У последнего подъема Джек с Роджером подтянулись ближе, превратившись из каких-то чернильных пятен в различимые фигуры. С общего молчаливого согласия они остановились и припали к земле. У них за спиной, на горизонте, чуть посветлел краешек неба — там, где вот-вот должна была взойти луна. В лесу снова зарычал ветер, и на них прибило лохмотья.

Ральф шевельнулся.

— Пошли.

Они поползли, Роджер чуть отставал. Джек и Ральф вместе завернули за угол квадратного плеча горы. Под ними, далеко внизу, мерцала полоска лагуны, с дальней стороны окаймленная расплывчатой белизной рифа. Роджер догнал их.

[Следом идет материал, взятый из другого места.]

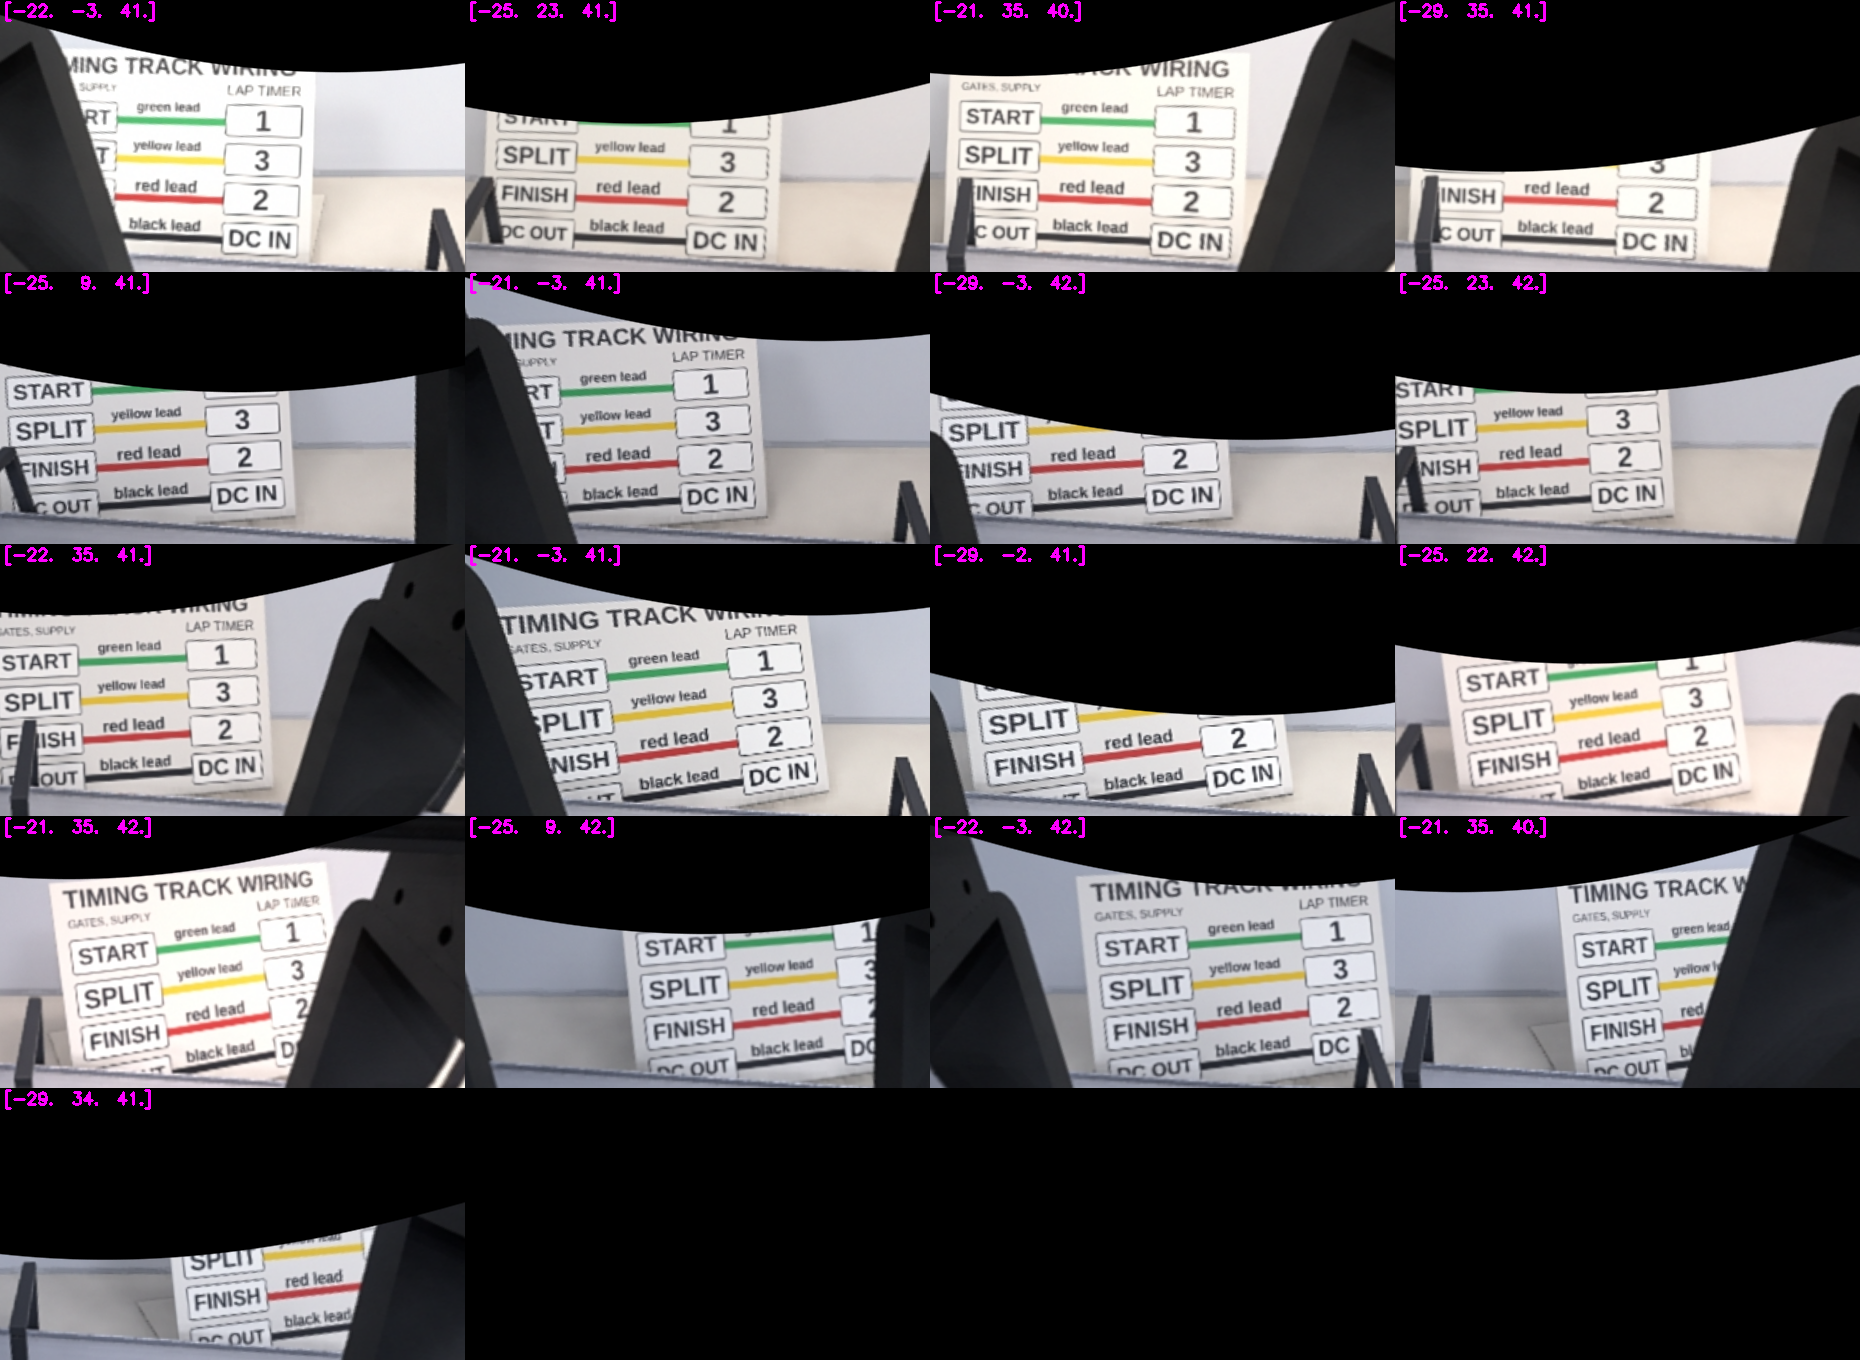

— Ползем на четвереньках, — прошептал Джек. — Может, он спит, и тогда…

Роджер и Ральф поползли дальше, а Джек, несмотря на свои храбрые слова, оказался теперь последним. Они вползли на квадратную площадку вершины, ощущая коленями и ладонями твердую шероховатость камня.

Что это за зверь, который раздувается…

Ладонь Ральфа угодила в холодную мягкую золу на месте погасшего костра, и он едва подавил в себе крик. По отдернувшейся руке пробежала дрожь. На мгновение в глазах у него запрыгали тошнотворные зеленые огоньки и разлетелись в темноту. Роджер лежал рядом, Джек шепнул в самое ухо:

— Вон там, где всегда была впадина… Тот бугор — видишь?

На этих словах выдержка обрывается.